The UK's blue-chip index hit a nine-month high, boosted by Shell (SHEL.L) and other commodity-linked stocks.
Shell jumped 1.75% after it said earnings from its liquefied natural gas trading operations are likely to have been significantly higher in the fourth quarter of last year.
Miners took the lead, with precious and base metal miners rising more than 1% each as the related commodity prices rose.

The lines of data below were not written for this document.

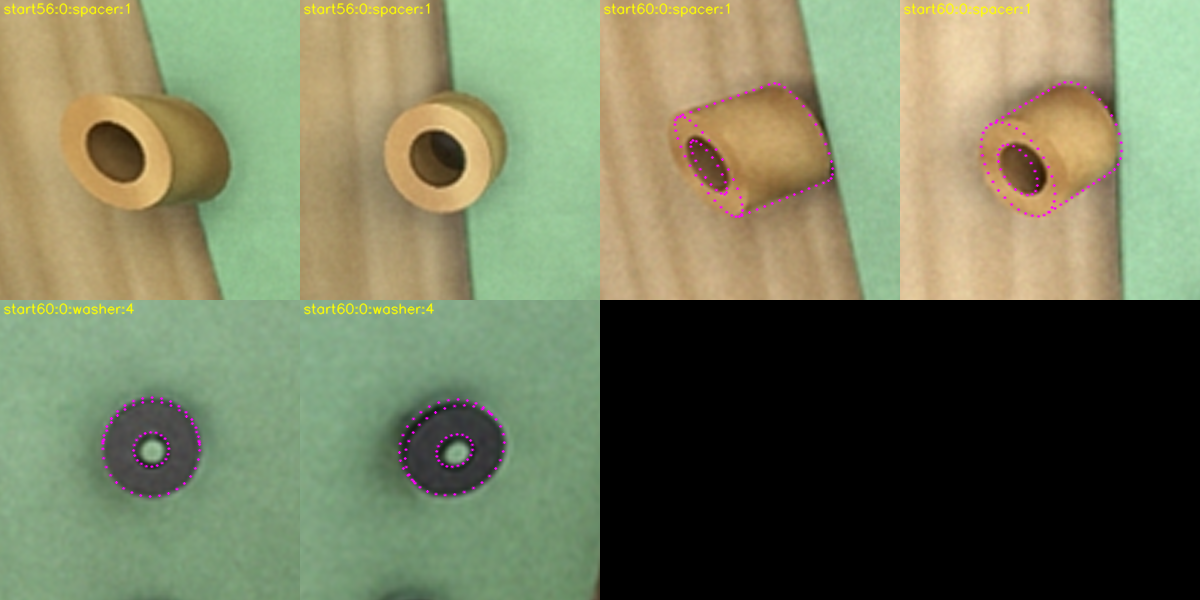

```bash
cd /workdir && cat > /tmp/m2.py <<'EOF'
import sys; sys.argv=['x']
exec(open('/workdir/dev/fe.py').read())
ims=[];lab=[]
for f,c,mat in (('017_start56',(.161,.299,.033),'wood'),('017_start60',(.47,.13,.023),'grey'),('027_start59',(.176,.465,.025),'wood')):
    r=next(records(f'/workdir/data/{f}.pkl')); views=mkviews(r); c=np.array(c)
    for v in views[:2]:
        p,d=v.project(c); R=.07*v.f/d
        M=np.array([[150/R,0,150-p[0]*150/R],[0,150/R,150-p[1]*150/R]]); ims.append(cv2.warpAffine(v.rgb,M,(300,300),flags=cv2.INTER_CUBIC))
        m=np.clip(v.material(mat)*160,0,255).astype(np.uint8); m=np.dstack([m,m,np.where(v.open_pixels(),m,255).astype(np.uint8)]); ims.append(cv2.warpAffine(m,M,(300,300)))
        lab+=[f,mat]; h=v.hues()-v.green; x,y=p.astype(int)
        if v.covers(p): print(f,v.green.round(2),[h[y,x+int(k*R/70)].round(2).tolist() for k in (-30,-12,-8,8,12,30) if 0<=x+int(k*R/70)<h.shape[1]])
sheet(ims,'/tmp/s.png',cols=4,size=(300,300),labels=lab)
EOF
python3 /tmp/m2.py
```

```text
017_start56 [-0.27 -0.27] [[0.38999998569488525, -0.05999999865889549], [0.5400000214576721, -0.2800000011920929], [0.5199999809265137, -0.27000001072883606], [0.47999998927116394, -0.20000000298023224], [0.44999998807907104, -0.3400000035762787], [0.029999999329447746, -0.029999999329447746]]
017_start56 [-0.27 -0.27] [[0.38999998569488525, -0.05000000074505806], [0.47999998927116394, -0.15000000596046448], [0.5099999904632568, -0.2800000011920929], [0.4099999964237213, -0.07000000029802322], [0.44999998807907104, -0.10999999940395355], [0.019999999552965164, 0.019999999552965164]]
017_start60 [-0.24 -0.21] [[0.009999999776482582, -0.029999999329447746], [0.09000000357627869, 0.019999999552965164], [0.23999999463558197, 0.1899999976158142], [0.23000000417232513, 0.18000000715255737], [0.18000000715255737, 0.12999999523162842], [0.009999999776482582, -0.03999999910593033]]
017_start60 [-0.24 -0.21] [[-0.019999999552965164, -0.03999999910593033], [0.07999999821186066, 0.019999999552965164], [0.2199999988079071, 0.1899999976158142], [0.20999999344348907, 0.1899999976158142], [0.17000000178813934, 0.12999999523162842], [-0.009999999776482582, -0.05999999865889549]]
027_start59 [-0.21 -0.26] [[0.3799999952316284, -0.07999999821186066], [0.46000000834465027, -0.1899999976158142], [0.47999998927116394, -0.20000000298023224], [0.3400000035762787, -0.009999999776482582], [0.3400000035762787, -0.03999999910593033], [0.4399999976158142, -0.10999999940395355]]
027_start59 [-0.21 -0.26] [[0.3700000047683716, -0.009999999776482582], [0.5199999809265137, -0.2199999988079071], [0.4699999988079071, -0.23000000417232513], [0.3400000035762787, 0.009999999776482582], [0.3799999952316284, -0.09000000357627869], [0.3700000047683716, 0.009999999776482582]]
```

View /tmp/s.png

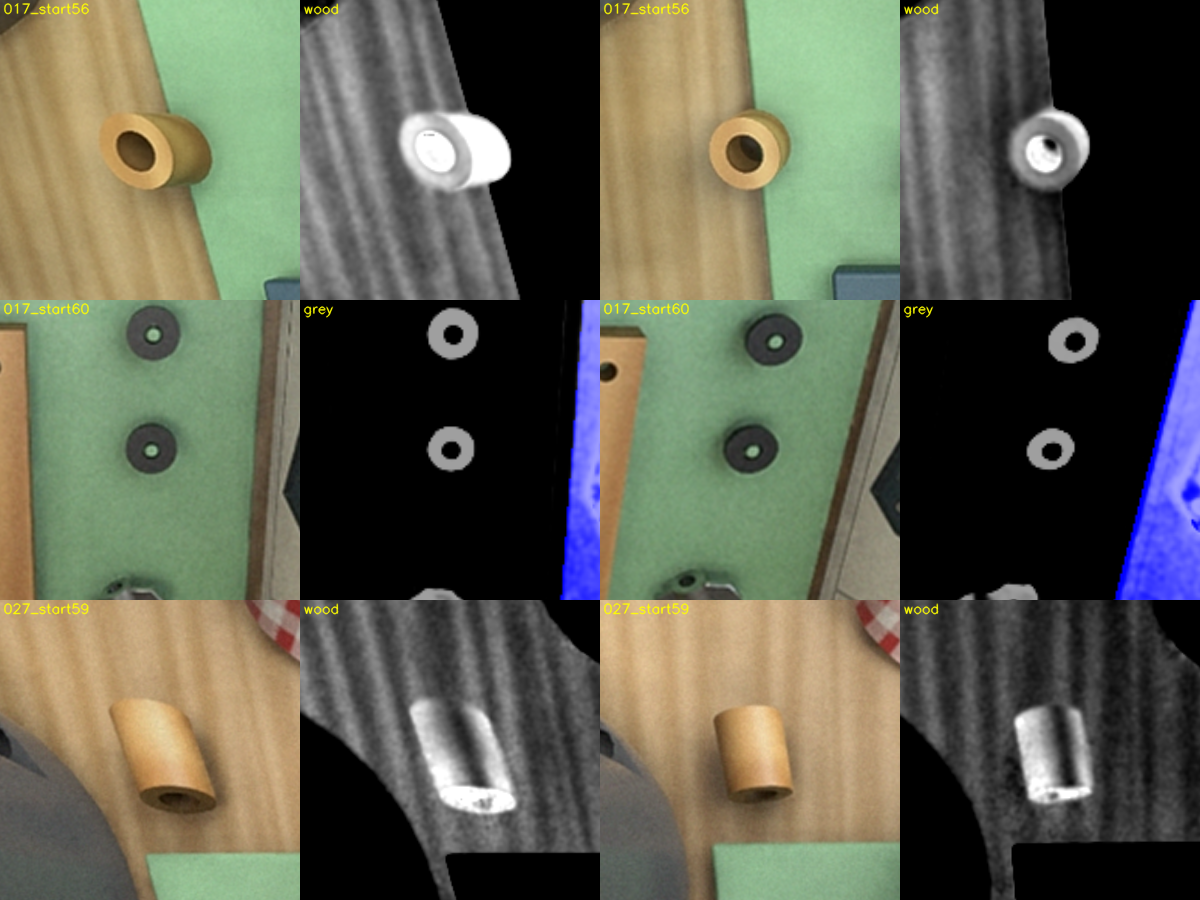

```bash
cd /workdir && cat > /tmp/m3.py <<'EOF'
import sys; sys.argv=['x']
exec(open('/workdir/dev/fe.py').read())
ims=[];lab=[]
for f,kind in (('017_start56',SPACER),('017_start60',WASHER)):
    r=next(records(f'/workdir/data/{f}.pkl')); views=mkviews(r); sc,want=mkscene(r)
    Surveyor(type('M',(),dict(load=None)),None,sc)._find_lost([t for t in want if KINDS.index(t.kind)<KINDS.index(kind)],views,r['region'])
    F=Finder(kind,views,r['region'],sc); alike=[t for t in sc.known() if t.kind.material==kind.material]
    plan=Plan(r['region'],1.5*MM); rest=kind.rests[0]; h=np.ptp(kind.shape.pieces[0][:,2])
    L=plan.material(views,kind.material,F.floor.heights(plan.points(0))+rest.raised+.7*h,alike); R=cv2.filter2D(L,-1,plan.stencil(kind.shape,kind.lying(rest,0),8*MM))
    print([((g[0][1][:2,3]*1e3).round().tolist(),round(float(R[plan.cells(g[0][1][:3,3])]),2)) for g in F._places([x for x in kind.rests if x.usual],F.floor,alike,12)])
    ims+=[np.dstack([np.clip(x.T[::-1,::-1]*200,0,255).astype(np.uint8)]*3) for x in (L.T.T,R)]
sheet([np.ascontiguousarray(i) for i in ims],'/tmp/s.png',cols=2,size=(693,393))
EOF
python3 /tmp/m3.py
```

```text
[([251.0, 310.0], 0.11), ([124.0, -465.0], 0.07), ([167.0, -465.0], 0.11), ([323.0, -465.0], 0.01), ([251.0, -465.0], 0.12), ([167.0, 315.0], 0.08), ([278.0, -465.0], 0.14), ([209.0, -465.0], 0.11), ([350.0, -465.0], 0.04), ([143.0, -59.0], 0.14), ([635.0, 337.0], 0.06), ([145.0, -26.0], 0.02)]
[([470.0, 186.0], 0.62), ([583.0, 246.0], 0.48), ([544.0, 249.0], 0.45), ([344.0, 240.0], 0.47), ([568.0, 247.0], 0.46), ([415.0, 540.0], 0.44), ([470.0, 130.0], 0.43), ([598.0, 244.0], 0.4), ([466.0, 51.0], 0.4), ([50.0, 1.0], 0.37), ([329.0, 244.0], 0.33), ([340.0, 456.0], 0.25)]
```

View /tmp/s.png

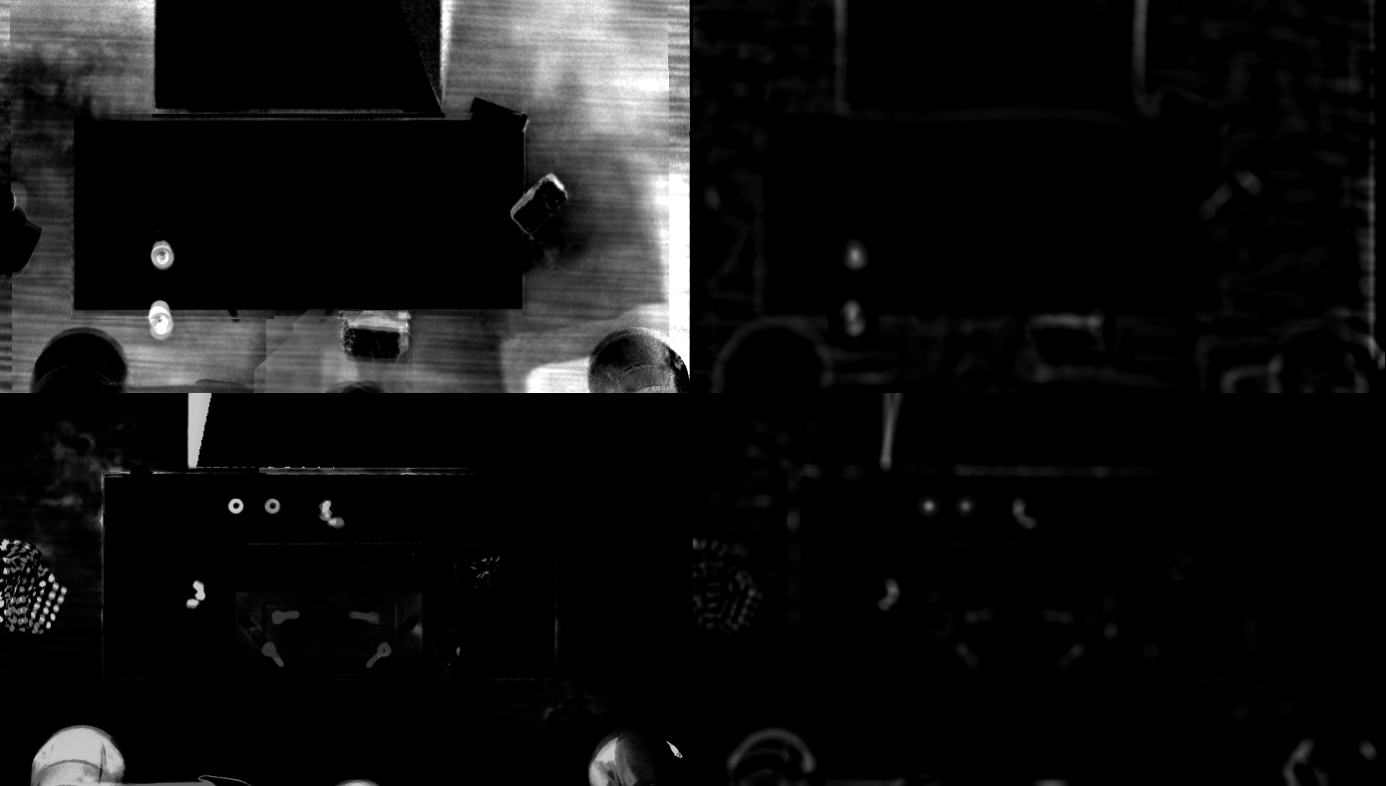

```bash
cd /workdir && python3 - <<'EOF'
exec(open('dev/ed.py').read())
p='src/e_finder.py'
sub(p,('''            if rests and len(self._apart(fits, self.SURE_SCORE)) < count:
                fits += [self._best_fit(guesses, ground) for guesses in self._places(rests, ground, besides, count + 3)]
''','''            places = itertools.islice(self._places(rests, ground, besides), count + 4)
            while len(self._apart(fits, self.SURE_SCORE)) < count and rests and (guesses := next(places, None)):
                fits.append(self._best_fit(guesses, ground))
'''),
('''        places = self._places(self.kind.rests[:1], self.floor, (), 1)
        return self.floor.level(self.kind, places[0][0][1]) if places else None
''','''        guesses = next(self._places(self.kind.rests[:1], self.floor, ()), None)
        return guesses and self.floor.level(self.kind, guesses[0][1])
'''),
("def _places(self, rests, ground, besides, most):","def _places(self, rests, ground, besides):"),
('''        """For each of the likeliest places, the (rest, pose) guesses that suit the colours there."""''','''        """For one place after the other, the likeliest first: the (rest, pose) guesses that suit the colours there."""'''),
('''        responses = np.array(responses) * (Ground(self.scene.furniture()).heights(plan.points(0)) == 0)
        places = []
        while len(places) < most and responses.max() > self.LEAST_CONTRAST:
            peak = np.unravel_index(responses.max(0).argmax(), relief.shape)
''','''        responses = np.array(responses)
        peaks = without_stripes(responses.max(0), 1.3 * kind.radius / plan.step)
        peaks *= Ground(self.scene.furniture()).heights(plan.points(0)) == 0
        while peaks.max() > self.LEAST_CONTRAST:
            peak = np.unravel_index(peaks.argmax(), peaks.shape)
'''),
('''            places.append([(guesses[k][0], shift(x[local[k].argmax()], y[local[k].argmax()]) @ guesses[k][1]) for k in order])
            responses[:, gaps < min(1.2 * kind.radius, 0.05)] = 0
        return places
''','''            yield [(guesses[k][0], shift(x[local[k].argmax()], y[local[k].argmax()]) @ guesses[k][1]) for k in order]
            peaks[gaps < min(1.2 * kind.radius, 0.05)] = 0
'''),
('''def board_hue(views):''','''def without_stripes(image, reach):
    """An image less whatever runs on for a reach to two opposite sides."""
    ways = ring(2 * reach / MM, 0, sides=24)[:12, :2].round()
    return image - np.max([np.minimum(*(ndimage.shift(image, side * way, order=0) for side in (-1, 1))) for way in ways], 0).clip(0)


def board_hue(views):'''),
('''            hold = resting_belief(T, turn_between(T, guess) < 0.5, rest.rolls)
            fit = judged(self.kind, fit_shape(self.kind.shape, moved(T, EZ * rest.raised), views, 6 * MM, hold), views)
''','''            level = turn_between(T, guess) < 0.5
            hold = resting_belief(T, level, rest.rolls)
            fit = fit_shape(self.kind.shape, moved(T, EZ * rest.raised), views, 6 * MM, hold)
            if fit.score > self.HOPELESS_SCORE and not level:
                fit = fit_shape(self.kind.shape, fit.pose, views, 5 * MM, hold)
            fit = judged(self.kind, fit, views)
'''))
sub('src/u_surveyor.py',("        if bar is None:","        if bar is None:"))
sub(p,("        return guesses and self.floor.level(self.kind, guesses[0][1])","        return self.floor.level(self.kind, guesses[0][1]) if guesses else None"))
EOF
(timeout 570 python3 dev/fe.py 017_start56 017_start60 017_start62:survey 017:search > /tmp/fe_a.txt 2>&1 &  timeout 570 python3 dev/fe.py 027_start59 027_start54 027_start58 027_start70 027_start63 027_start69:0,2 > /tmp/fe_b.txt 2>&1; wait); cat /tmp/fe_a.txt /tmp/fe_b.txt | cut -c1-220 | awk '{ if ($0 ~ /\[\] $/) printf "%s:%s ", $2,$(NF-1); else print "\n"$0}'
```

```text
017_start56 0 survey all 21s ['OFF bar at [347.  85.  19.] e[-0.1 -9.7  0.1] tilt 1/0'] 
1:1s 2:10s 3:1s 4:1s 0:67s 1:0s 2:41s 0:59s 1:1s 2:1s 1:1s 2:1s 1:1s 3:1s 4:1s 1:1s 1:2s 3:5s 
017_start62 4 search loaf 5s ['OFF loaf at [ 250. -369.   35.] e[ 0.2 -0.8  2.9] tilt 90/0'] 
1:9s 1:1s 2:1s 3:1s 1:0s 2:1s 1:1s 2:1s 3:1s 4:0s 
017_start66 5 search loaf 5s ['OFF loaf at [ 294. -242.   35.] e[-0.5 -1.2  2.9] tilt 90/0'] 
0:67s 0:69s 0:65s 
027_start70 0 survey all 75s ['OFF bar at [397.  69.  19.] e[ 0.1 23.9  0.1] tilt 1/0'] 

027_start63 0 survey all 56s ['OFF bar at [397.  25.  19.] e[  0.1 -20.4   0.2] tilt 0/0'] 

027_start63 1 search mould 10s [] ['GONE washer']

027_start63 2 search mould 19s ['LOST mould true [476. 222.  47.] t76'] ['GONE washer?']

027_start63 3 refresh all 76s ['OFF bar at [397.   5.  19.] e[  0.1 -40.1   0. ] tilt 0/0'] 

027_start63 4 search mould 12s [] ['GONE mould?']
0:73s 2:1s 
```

Anglo American (AAL.L) rose 5.39%, Endeavour Mining (EDV.L) climbed 4.25% and Rio Tinto (RIO.L) was up by 1.84%.
Richard Hunter, head of markets at Interactive Investor, said the fall in sterling (GBPUSD=X) has also helped the index.
“The FTSE 100, meanwhile, has been helped along by some sterling weakness which translates into higher overseas earnings values for many of its constituent companies, and has added 2.7% so far this week," he said.
“In early exchanges, the medium term hopes for a Chinese recovery were again in evidence, as the miners edged towards the top of the leader board, with the likes of Rolls-Royce (RR.L) and Prudential (PRU.L) also in pursuit."
The pound has fallen to its lowest level since mid-November as investors braced for US jobs data that will help chart the path forward for Federal Reserve monetary tightening.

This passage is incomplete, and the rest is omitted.